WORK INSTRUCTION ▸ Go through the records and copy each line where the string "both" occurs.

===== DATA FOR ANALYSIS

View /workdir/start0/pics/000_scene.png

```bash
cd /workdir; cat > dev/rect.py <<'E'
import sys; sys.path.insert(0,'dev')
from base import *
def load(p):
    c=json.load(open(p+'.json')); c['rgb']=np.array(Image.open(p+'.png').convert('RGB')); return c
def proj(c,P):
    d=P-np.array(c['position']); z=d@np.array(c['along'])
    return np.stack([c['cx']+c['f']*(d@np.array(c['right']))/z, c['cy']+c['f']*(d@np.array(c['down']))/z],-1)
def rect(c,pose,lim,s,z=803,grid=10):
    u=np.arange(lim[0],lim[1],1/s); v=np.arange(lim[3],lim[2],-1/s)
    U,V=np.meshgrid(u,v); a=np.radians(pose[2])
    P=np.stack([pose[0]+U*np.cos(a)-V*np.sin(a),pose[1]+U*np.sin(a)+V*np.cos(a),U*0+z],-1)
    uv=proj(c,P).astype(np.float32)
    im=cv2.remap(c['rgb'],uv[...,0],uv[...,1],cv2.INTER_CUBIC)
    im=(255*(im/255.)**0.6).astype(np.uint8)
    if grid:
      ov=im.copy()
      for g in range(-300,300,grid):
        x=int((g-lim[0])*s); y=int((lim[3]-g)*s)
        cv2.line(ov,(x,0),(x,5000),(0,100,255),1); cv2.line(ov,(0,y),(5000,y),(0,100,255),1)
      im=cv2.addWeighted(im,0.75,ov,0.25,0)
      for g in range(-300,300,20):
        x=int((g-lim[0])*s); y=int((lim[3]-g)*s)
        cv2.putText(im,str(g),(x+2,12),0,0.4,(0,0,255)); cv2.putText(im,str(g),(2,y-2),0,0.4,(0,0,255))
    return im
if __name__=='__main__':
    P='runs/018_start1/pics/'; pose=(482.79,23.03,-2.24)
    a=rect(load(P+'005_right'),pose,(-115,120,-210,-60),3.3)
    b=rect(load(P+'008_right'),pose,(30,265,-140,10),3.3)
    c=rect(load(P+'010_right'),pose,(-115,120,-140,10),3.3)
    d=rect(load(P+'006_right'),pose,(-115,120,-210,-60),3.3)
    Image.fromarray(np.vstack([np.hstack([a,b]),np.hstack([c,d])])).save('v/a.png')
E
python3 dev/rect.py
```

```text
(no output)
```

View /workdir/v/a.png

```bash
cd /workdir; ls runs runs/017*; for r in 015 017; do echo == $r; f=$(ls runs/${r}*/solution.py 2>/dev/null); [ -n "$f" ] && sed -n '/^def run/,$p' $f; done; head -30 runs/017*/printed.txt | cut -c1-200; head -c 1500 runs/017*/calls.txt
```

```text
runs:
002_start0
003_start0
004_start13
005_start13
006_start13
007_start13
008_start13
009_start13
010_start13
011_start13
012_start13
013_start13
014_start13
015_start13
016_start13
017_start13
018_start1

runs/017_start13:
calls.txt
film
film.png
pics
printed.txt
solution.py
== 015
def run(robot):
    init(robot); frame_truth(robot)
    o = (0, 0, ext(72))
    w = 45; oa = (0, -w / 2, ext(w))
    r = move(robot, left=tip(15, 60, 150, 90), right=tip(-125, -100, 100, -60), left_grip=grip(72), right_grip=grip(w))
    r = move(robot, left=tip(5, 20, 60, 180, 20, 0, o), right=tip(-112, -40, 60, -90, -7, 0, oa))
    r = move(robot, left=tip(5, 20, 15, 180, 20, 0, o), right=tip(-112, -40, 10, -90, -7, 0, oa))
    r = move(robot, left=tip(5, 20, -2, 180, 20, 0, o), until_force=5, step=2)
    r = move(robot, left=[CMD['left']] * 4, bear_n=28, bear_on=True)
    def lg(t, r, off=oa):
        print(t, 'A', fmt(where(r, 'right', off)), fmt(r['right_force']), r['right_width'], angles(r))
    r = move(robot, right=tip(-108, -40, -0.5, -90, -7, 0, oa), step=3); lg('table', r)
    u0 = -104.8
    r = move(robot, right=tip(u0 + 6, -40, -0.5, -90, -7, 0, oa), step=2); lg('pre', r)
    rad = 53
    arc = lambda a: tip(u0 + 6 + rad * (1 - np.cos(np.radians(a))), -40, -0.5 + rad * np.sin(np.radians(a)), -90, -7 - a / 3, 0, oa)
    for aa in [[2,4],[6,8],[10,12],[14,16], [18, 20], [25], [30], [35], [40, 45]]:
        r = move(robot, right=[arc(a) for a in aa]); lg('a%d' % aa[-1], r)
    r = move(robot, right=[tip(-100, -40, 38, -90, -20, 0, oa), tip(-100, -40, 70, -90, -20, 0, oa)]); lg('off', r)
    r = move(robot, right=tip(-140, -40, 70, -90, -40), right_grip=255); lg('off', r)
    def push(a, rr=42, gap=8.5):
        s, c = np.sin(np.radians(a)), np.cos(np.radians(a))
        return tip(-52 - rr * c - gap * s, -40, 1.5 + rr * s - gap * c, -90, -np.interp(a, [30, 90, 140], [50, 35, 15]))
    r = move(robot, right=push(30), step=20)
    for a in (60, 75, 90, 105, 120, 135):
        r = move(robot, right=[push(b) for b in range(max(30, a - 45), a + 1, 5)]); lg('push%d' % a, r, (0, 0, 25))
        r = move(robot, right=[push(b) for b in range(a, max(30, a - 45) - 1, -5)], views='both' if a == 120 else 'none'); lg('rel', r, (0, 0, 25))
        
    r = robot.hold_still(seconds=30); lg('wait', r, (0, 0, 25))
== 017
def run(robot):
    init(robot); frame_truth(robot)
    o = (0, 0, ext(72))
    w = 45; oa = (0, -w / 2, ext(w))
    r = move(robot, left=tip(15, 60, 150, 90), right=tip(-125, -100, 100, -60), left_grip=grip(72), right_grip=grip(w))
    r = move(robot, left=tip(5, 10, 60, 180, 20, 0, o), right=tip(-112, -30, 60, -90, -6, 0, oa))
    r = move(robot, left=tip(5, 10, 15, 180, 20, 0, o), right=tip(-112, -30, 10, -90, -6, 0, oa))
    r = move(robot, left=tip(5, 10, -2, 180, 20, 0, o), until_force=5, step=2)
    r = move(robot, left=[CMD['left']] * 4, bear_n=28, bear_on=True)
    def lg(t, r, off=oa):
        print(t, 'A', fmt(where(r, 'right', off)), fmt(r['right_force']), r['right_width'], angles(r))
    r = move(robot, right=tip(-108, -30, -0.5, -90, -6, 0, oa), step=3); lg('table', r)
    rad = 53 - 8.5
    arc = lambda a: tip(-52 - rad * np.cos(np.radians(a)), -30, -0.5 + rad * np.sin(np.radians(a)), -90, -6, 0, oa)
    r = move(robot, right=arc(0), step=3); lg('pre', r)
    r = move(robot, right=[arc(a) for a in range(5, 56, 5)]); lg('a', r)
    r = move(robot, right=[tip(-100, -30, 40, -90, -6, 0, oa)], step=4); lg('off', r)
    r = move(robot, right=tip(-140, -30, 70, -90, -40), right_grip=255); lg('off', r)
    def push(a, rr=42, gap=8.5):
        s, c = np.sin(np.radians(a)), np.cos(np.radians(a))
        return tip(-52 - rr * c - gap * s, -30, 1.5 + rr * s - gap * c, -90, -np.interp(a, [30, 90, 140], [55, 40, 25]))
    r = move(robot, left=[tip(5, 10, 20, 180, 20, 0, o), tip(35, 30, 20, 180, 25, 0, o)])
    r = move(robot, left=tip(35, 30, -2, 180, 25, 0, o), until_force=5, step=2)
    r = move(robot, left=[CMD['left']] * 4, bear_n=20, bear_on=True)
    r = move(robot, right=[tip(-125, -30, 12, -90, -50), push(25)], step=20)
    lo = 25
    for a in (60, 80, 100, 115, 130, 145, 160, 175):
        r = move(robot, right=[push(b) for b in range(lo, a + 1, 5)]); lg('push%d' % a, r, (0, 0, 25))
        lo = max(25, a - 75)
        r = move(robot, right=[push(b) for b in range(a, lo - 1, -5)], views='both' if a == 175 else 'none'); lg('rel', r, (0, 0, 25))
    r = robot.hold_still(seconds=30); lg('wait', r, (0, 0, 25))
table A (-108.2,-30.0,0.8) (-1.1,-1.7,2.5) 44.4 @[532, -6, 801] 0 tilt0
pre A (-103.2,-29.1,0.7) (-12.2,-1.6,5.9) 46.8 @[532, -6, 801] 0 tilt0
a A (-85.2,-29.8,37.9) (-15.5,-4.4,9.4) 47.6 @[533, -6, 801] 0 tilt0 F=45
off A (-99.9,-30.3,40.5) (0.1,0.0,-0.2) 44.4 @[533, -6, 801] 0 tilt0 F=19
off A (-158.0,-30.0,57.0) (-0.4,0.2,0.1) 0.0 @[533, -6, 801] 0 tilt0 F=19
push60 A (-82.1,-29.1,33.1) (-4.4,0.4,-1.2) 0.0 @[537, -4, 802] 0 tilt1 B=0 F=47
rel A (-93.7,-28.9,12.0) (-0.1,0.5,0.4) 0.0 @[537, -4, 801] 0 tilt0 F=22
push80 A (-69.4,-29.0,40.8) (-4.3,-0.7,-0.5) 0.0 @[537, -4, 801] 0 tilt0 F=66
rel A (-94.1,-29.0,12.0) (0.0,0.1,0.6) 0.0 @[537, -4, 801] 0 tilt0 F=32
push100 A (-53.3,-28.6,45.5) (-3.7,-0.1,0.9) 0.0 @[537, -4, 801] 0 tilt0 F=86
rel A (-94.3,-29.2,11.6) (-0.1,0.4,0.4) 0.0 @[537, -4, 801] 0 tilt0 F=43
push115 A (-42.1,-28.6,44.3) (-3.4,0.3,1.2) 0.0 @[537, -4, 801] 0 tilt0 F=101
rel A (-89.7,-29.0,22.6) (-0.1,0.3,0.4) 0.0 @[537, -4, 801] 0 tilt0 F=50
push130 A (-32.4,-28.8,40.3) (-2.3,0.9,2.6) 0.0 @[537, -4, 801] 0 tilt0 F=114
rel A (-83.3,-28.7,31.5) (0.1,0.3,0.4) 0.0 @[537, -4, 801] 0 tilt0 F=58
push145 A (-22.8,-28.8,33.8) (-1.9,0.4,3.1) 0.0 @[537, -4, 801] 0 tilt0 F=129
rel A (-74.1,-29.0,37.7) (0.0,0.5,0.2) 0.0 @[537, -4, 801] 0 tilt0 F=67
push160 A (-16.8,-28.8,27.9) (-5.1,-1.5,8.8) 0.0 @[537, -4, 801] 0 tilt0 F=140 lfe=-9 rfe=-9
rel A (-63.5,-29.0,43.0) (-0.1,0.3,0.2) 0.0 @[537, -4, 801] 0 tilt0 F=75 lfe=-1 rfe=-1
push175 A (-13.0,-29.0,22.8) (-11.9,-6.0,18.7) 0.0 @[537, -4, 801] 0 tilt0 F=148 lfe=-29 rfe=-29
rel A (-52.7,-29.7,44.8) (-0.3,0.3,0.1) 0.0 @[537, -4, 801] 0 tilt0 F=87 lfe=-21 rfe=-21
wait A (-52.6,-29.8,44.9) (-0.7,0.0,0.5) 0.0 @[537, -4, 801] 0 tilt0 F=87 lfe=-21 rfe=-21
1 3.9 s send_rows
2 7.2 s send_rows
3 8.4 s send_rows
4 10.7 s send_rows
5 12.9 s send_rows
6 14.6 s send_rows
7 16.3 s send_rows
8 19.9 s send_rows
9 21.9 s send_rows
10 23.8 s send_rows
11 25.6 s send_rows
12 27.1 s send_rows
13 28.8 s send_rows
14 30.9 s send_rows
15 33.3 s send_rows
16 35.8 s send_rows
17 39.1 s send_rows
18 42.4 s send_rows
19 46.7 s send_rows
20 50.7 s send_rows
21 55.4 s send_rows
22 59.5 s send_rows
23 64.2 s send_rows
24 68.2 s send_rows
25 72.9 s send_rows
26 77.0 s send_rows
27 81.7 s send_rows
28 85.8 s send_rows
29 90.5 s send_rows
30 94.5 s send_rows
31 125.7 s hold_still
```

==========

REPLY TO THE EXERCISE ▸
        r = move(robot, right=[push(b) for b in range(a, max(30, a - 45) - 1, -5)], views='both' if a == 120 else 'none'); lg('rel', r, (0, 0, 25))
        r = move(robot, right=[push(b) for b in range(a, lo - 1, -5)], views='both' if a == 175 else 'none'); lg('rel', r, (0, 0, 25))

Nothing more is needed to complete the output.